Biblical Counseling: Pointing People to God's Word
January 27, 2024 · 1:43:03 · Watch on YouTube ↗
These notes - summary, key points, and highlighted thoughts - were generated by AI from the recording and are not the preacher’s exact words.
Summary
The heart of Christian counseling is showing a person how God sees their problem, always grounded in Scripture; otherwise advice becomes just another self-help technique. Faith does not require us to hide hard facts. Using the barren wife of Manoah (Judges 13) and the aged, childless Zachariah and Elizabeth (Luke 1), the preacher shows that God Himself names the painful fact plainly, then promises to change it. Facts describe only the past and the present - before the future they are powerless.
True counseling is more than telling people what God thinks. It shows them how to find the biblical way out and walks beside them while they decide. The counselor only helps; he never takes away a person's right to choose or decides for them, because that breeds dependence and spiritual immaturity. The one exception is sin, which has a single remedy - repentance - but we must let Scripture, not our opinion, define what sin actually is.

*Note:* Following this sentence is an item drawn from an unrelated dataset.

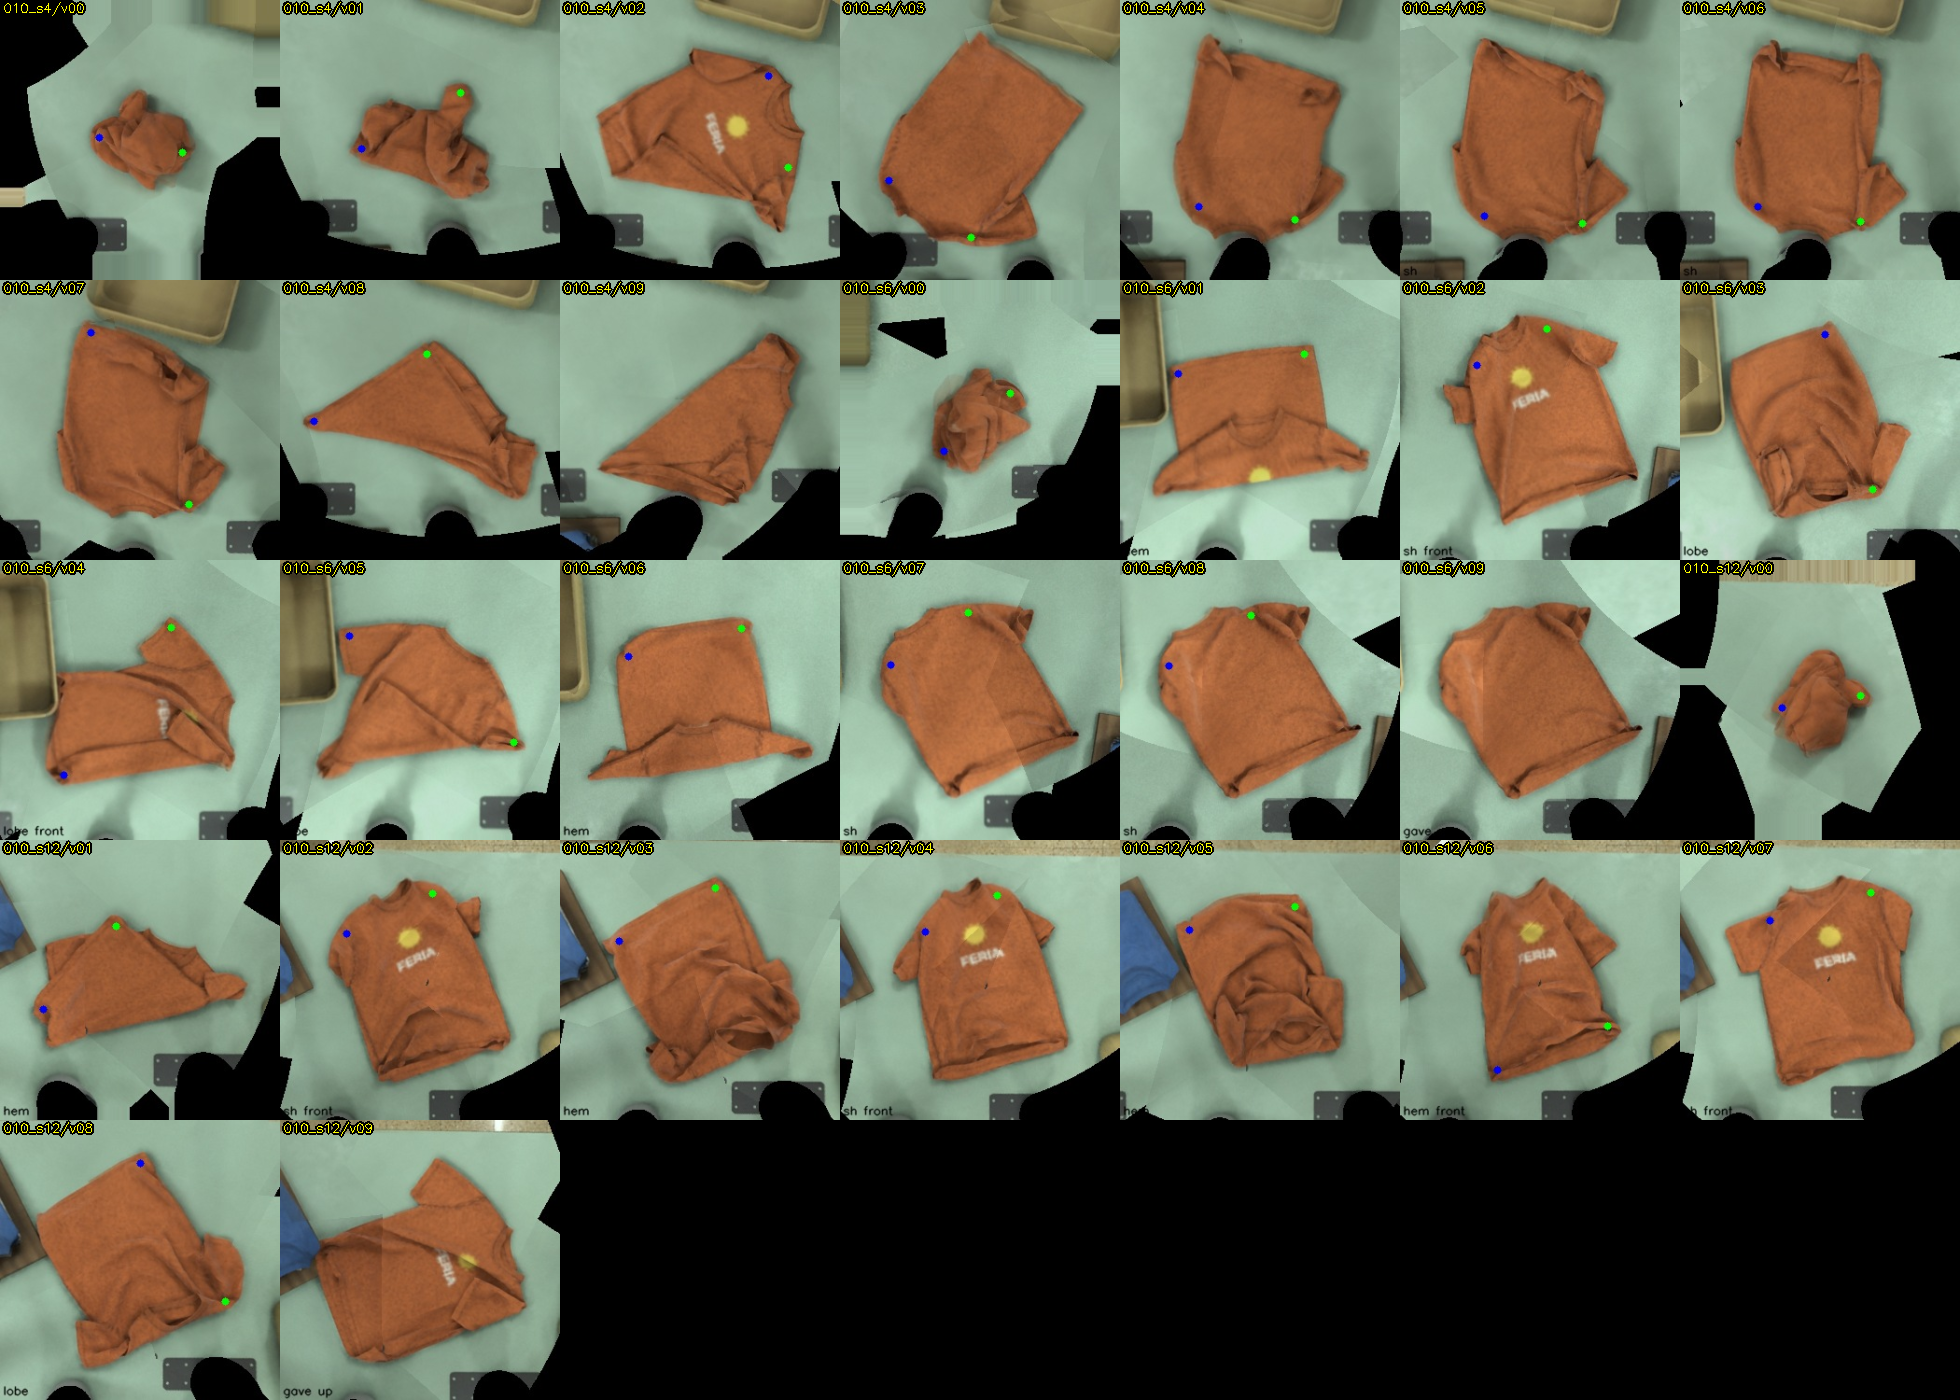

Honest prayer matters too. Many believers pour out their hearts to people yet hide behind rehearsed words before God. The Lord calls us to speak openly with Him (Psalm 142), and the preacher shares his own testimony of boldly asking God for a home and seeing Him provide. He closes with practical wisdom: keep confidences, guard against temptation, never counsel the opposite sex alone, and remember that every counselor needs a counselor too.
Key Points
- Christian counseling must rest on God's Word, not on human technique or personal opinion.
- Faith does not deny painful facts; the Bible names them honestly and then promises change.
- Facts only describe the past and the present; over the future, which God holds, they are powerless.
- Help people make their own decisions; deciding for them keeps them spiritually immature.
- Sin has only one remedy - repentance - but first let Scripture define what truly is sin.
- Learn to speak with God openly and honestly, not in rehearsed formulas (Psalm 142).
- Guard trust and integrity: keep confidences and avoid every appearance of temptation.
Devotional
It is so easy to hide our real struggles behind cheerful words, even before God. Yet Scripture invites us to name our pain honestly, the way God named the barrenness of Manoah's wife before promising her a son. Facts tell only what is true today; they say nothing about what God can do tomorrow. So pour out your heart before Him without pretending, and trust the One who changes what facts alone never could.
Facts speak about the past and today, but before the future facts are powerless.
Faith never forbids you to admit the truth; it owns the fact and still trusts God to change it.
We tell people everything without shame, then grow shy the moment we kneel before God.